USD/JPY trades flat, edges closer to the up-trend
The US currency lost over 75 pips against the Yen yesterday, caused by the FOMC meeting minutes results, in spite of the December hike possibility remaining in play. The second support barely managed to hold the losses and is now providing resistance, leaving the USD/JPY under the risk of falling again today. The closest support is now represented by the up-trend, along with the weekly S1, monthly R1 and 20-day SMA. The Greenback is unlikely to recover from such a slump today due to lack of market movers, whereas technical indicators suggest the pair might trade flat over the day.Daily chart
Although the USD/JPY edged closer to the trend-line and attempted to regain the bullish momentum, the rally might still fail. The 200-hour SMA is causing stronger resistance than anticipating, increasing the risks of the up-trend getting broken today.
Hourly chart
SWFX sentiment rather bearish; OANDA traders remain bullish
OANDA and SAXO Bank are similar in the share of their long and short positions.

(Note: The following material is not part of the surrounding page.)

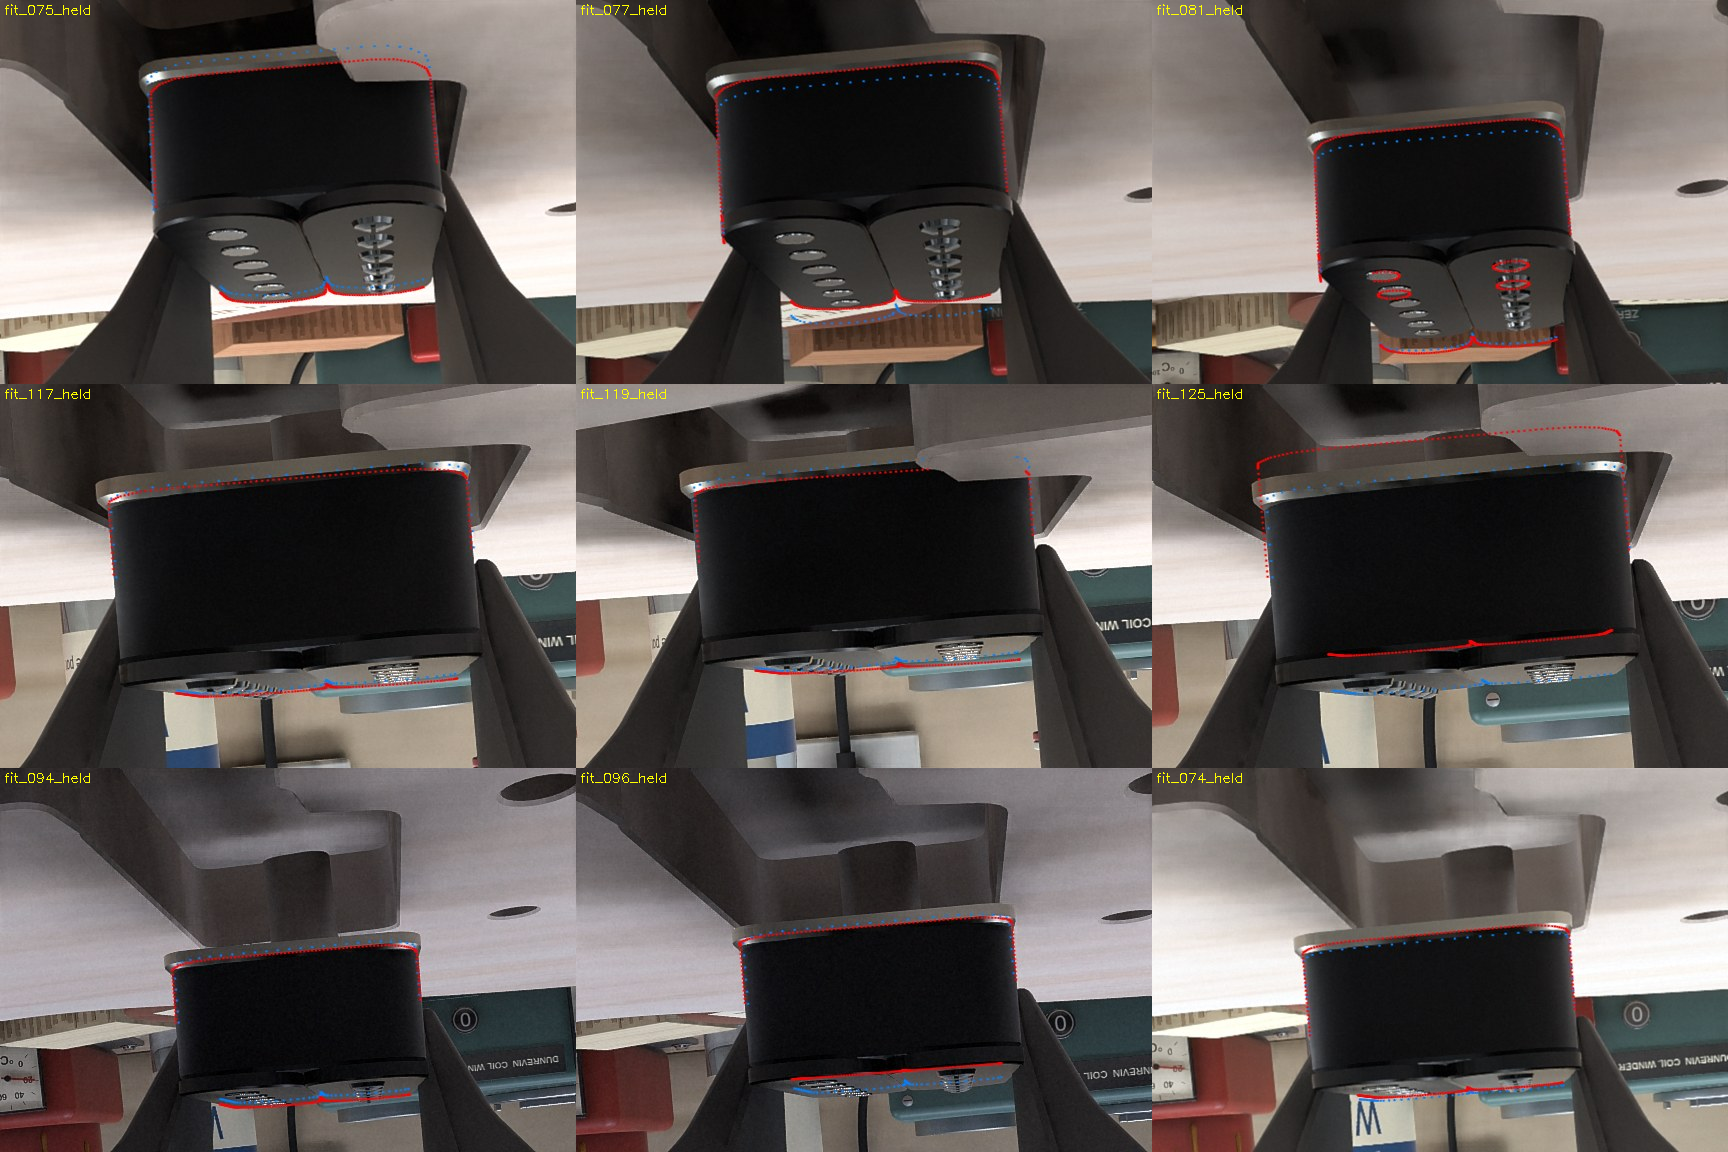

The share of bulls in the market of the Canadian-based broker remained unchanged at 53%, while the long and short positions at SAXO Bank take still take up 56% and 44% of the market, respectively.
Spreads (avg, pip) / Trading volume / Volatility
More than a half expect the rate to stay above 123 yen
Bullish forecasts for USD/JPY appear to be the more common than bearish ones. According to the survey conducted in October, 58% of the three-month estimates for the currency pair are above 123 yen. The most popular price interval turns out to be the 124.50-126.00 one, which was chosen in slightly less than a quarter (23%) of cases. However, the second most popular interval, chosen by 15% of the surveyed, was 120.00-121.50. The mean forecast for Feb 20 is now 123.90.
This time, traders are bearish on the pair, though, the percentage of those, who expect an appreciation, declined to 43%. Nonetheless, the price is forecasted to end this week at 122.8, just slightly above the weekly pivot.
On the bullish side csan86 believes that after the amazing NFP results this cross is stopped by the 123.20 resistance level and the price has been forming a flag pattern. "There is very high possibility for an upside breakout from this pattern (I am expecting 130-150 pips)," he mentioned.
At the same time, on the bearish side rokasltu suggest that "present levels of USD/JPY pair seems to be satisfying both for buyers and sellers, while the rate does not fluctuate much". "I think similar movements will take place during this week again and USD/JPY will go down slightly," he added.